The gnostic space opera rides again…
June 9, 2008
I’m noticing a resurgence of interest these days in the whole counter-initiatory, gnostic paranoia, school of analysis out on the internets these days, and I suppose that’s natural when all the bleakest wet dreams of malthusians, libertarian psychotics and primitivists all appear to unfolding on schedule.
I can’t really point the finger, because I arguably played a major role in taking this stuff to another level. At least among left wing occultists, and spiritually minded social liberals. Let’s just call it the Jeff Wells school.
To me it’s just a bit of fun. Adds some color to the otherwise gut-wrenching parade of daily tragedies and cycling through the dukkha nanas of insight practice, so let us dance around a bit.
It’s important to remember that the core feature of gnosticism, at least the branch that concerns us here, is the predominance of dualistic themes of ignorance, and knowledge, evil and good, light and darkness, etc. The more modern re constructionist tendencies in the gnostic community tend more towards something that resembles mahayanna buddhism for Christians, only without the clear practice instructions, but that’s neither here nor there.
Historically gnosticism is absolutely and unequivocally an offshoot of the hellenistic philosophies. All you have to do is look at their terminology. “demiurgos” is straight out of platonism, for example. Their cosmology is likewise straight up neo-platonism, like most early Christianity. Modern scholarship leads us to believe that jesus himself was a hellenistic philosopher, not a judaic rabbi, or an independent flowering of some kind, so there’s no reason to think gnosticism is anything but another side branch of greek thought.
Where these derivations stray is that platonism doesn’t invest in dualism, which is basically a recipe for ideological trench warfare that goes nowhere. There is only the One, also known as the Good, and anything else is only absence of the good, or of oneness. There is no opposing force. Full stop.
So really the gnostic paranoid notion of evil, or the neo-traditionalist pattern of degeneration is only a perceptual phenomenon, not an actuality. Which is a safer and saner way of dealing with this stuff: as a perceptual filter, not an ontological reality.
To me, whether or not the most wildly depraved thing in the universe actually happens or not, is an open question. What isn’t open is whether or not people think that they happen, which in and of itself opens up some rather disturbing and interesting areas of inquiry. For instance: whether or not aliens actually exist, you have a profound number of people who really do think that aliens exist and interact with them, physically. That’s not a curiosity, it’s a psychic epidemic.
But I’m getting ahead of myself. I thought I’d spend a little time on a more top-down view of this then you usually get, and march it down through a few layers until we get to the ground level.

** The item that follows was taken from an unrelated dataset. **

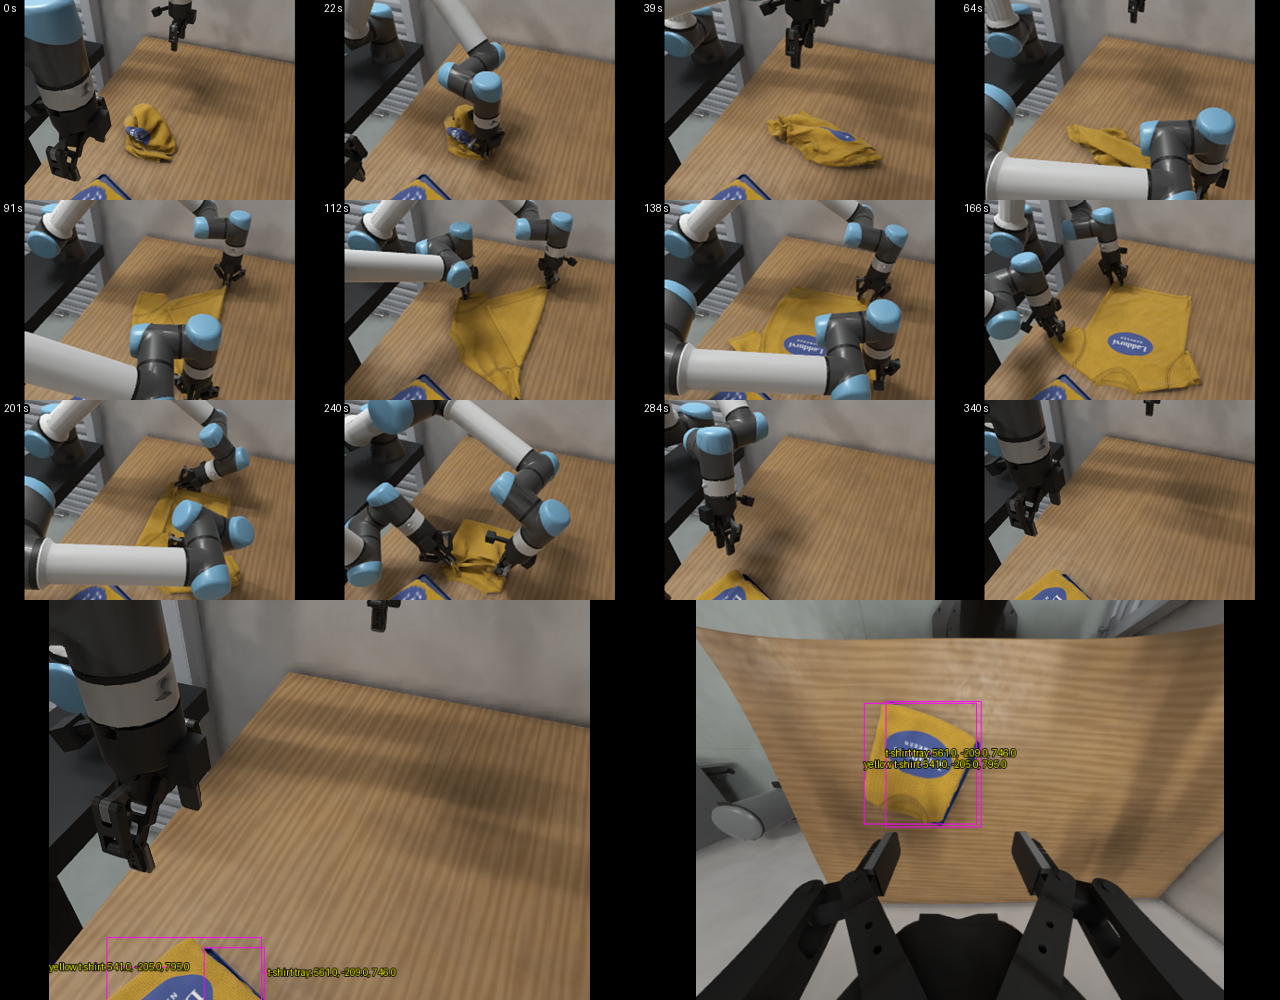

So we start with the one, also known as the good. What makes things one unto themselves, and thus provides for their existence. What provides for existence is the highest good and hence the two terms are considered the same. And because it is “The One”, not “A One”, when you talk about it in this way, there is no other, and hence the one encompasses everything. Hence, everything is good. Period. It is the principle of absolute unity and non-duality.
Now, here’s where we get into gnostic territory: at some point the One decides to make something. Because it is the only thing that exists, and because it is good, it can only make something good, and can only use itself as a model for that making. It thus generates a copy of itself that will be the ‘idea in the mind of god’ that will serve as the model for creation itself, also known as the Logos, or the Word. In every case of a rational principle at work there must be intent, which requires a model for actions, or the ideal goal, thus the model must precede the copy, which in this case means the One must precede the logos, and the logos must precede the creation of the material universe.
But a funny thing happens when the one does this: because it possesses the quality known as Ousia, it is fully transparent to itself, it can turn on itself and know itself in all ways ( this is the analogous principle to mindfulness in humans) and thus can lend all of it’s features to the model, with a major and profound exception: Because as soon as there are two things, the creator and the creation, there is no longer “The One”, but rather two things that are “ones-unto-themselves”, so to that extent, neither one of them is any longer the perfect one, or likewise, the perfect good, at least when regarded in this way.
From the first perspective, nothing has actually changed, and “The One” is still the same, and indeed, the one lacks any qualities that would allow it to change in any way, as any change can only deviate from perfection. Complex eh?
So from our second perspective, there are now two things: the transcendant maker, also known as the demiurge, and the first creation, also known as the logos. Both are subordinate to the one, and can thus both be regarded as creations of the one.
So even here, at this early stage, there is no dualism, but a trinity. The One, the demiurge, and the logos. And every further step from the perfect one, no matter how perfect of a copy it is, can only be less and less a perfect good, because each new thing only introduces new division and new disunity. Just as when the one tries to reproduce itself and loses the quality of perfect oneness, because every copy can theoretically reproduce everything except that which makes a thing what is it is unto itself, every copy is slightly distorted from its model. Thus, the farther you go down this chain of perception, the less good there is.
This is where we get the illusion of evil.